One more element, the secondary button's text and border, was checked against Figma and confirmed already correct as it stood. Figma has no single "outlined button" token, it uses two separate tokens for text and border, and the card was already using exactly those, with values matching Figma precisely in both light and dark mode. Applying the same background token used on the primary button here would have actually broken dark mode, so it was deliberately left untouched.
Passing it on to the developers
Once this one screen was proven to work, this became something else: proof that the method works, not a finished job. I shared the fix and the full list of matched colours with the iOS development team, walked them through exactly how and why it worked, and handed over the responsibility of applying the same fix to the rest of the app. From there, it became their work to carry forward, which is exactly how it should go once the idea has been proven to actually work.

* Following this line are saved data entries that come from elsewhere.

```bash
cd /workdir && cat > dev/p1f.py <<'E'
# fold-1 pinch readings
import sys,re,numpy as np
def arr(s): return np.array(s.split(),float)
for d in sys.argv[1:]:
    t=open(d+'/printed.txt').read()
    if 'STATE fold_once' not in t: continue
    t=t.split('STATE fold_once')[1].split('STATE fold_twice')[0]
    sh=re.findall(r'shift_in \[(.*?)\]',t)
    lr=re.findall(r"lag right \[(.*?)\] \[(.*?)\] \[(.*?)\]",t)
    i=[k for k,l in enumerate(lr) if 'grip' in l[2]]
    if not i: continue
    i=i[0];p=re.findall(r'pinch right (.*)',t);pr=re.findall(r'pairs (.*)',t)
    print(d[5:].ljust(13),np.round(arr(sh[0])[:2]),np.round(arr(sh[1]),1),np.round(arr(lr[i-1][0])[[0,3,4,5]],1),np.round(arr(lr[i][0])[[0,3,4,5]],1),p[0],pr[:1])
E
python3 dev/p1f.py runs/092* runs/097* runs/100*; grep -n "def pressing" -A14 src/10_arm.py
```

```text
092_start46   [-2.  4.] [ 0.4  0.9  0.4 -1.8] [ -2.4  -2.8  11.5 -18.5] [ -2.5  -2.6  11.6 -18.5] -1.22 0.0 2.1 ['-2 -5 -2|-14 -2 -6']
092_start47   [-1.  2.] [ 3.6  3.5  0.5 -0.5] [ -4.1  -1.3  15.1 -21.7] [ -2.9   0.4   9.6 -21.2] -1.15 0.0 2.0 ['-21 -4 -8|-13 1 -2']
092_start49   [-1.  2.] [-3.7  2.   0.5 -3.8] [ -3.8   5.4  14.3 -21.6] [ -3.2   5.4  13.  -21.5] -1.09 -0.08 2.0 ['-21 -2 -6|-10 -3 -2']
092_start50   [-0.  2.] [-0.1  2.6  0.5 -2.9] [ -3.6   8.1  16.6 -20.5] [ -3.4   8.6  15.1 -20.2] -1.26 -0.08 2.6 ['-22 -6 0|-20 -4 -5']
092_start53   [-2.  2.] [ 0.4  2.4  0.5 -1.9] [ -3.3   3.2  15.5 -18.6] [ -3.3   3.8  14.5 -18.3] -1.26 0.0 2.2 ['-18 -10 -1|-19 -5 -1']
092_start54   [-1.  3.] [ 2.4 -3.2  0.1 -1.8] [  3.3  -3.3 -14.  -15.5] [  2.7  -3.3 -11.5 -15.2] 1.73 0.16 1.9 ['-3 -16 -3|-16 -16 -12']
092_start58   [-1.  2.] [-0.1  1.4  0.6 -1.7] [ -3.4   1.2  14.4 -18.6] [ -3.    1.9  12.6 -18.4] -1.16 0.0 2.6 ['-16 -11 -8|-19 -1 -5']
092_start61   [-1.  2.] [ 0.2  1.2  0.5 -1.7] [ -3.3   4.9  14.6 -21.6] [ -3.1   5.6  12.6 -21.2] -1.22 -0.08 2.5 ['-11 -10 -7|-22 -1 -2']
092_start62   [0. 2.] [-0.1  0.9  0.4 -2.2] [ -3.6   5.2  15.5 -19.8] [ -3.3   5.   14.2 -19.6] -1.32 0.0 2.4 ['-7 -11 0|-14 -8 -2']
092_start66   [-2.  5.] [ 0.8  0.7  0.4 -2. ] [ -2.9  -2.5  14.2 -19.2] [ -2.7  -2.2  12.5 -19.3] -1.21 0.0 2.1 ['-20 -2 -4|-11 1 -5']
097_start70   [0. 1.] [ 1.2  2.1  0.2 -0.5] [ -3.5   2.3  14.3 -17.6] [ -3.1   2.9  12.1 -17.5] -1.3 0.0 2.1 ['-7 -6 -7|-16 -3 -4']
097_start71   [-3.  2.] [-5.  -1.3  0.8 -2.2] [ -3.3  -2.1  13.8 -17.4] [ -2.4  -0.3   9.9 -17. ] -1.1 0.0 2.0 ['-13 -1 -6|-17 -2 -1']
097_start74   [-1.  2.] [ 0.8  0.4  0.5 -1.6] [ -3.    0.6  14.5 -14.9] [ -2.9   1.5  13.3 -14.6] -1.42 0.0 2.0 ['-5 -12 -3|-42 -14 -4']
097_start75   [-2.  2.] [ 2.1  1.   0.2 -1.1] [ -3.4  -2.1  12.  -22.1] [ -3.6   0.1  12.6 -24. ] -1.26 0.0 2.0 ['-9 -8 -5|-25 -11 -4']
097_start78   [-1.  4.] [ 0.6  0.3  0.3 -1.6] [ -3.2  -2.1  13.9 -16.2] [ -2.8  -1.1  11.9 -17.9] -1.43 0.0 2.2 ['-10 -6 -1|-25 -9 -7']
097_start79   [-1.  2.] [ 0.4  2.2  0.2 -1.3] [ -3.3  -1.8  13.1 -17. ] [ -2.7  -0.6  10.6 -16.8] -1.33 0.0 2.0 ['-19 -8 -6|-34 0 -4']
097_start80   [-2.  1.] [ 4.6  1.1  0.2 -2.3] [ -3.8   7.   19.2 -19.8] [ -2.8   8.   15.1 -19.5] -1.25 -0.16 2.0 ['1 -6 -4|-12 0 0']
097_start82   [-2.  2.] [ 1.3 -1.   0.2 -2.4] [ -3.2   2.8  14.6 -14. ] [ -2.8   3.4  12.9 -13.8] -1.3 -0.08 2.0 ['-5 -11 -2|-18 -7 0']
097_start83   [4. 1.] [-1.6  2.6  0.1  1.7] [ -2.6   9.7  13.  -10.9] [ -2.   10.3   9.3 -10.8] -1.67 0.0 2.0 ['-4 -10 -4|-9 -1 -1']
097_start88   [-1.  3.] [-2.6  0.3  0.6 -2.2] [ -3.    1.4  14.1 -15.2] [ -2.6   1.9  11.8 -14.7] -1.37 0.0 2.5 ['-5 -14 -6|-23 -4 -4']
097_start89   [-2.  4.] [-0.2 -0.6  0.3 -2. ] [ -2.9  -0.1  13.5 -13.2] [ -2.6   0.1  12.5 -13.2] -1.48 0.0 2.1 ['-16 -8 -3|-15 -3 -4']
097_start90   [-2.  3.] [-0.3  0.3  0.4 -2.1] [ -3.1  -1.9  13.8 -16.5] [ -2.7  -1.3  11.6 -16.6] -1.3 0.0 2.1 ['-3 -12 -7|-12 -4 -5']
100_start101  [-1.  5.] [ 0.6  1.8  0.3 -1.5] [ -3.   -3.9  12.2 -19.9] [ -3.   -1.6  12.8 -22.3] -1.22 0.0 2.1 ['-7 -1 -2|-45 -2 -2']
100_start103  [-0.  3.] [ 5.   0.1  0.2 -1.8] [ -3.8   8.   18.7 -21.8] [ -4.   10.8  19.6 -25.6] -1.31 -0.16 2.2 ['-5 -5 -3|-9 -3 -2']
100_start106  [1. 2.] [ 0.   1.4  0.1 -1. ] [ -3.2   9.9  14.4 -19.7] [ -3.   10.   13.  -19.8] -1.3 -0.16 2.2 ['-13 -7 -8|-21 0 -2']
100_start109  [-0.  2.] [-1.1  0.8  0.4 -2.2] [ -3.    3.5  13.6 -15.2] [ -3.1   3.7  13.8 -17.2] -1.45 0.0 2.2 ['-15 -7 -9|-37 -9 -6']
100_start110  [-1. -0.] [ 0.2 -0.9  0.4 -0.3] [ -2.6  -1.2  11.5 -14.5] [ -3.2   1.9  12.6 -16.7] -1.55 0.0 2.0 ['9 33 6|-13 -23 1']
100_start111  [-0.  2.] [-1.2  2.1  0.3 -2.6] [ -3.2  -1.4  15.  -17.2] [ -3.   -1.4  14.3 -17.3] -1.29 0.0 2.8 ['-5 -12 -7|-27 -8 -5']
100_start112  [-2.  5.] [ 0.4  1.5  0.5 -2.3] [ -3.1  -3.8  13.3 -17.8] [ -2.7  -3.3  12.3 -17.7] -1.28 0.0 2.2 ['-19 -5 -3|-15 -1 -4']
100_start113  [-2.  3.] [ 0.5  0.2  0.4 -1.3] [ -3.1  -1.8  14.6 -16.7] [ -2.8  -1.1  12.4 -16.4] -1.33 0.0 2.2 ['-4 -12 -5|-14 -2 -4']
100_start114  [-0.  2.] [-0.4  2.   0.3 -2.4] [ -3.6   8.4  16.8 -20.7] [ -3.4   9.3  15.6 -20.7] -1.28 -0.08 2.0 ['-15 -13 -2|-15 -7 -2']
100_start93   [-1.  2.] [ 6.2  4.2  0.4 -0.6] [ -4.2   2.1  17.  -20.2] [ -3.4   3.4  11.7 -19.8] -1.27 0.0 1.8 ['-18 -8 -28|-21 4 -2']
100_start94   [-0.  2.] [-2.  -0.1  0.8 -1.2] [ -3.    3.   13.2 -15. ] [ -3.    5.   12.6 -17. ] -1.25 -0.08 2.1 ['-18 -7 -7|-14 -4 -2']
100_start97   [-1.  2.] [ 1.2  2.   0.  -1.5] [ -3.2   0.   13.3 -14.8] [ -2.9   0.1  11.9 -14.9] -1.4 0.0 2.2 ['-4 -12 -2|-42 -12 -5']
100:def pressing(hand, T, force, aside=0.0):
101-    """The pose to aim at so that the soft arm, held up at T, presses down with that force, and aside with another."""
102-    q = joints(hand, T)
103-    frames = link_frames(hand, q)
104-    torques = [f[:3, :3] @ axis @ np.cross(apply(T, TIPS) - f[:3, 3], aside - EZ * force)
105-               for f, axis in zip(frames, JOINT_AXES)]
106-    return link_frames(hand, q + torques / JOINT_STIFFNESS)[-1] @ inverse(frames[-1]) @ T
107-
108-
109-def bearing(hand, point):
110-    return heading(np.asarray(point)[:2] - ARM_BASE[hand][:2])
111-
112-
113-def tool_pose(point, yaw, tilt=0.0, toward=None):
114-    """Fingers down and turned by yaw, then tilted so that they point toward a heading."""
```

Why only one screen, and what happens next
Fixing and fully checking just one screen was never meant to be the finish line. It was meant to prove that the method itself is solid: trace every colour back to its real source in Figma, give it a name that matches, connect that name properly in code, and then check that it actually builds. The same steps are meant to be repeated across the rest of the app's colours, one at a time, each one checked properly before any code is touched.
A few colours are still waiting on a decision from the design side before they can be added, and those have been set aside for now.
The real result here was proving that two systems that had been disconnected for years, the design file and the actual app, can be brought back in sync, carefully and honestly, one verified step at a time.
What this taught me about working with AI
This project changed how I think about using AI tools day to day, mostly because of how many times the easy, obvious answer turned out to be the wrong one. A few things stuck with me:
1- A confident answer isn't the same as a correct one
This project changed how I think about using AI tools day to day, mostly because of how many times the easy, obvious answer turned out to be the wrong one. A few things stuck with me:
2- Catching one mistake should make you check everything else
The easy move, after finding one wrong number, was to fix that one number and move on. The harder and more useful move was assuming the same mistake was probably hiding elsewhere, and going back to check work I'd already considered finished which is exactly where the other nine errors were waiting. My own ideas needed the same scrutiny
3-My own ideas needed the same scrutiny
At one point I suggested a tidy new naming system for the colours myself. It was wrong too it invented a vocabulary that didn't match what was already in the design file, which would have just created a second system to keep track of. The instinct to trust my own “better” idea over what already existed was just as risky as trusting the AI's first answer.
4- The scariest-looking number isn't always the real problem
One colour appeared to have a 97% mismatch with the design file which looked, for a moment, like a huge, expensive gap in the design system. It turned out to be one wrong, overused value, not 400 separate problems. Reacting to the size of a number before understanding where it came from is how you end up solving the wrong thing.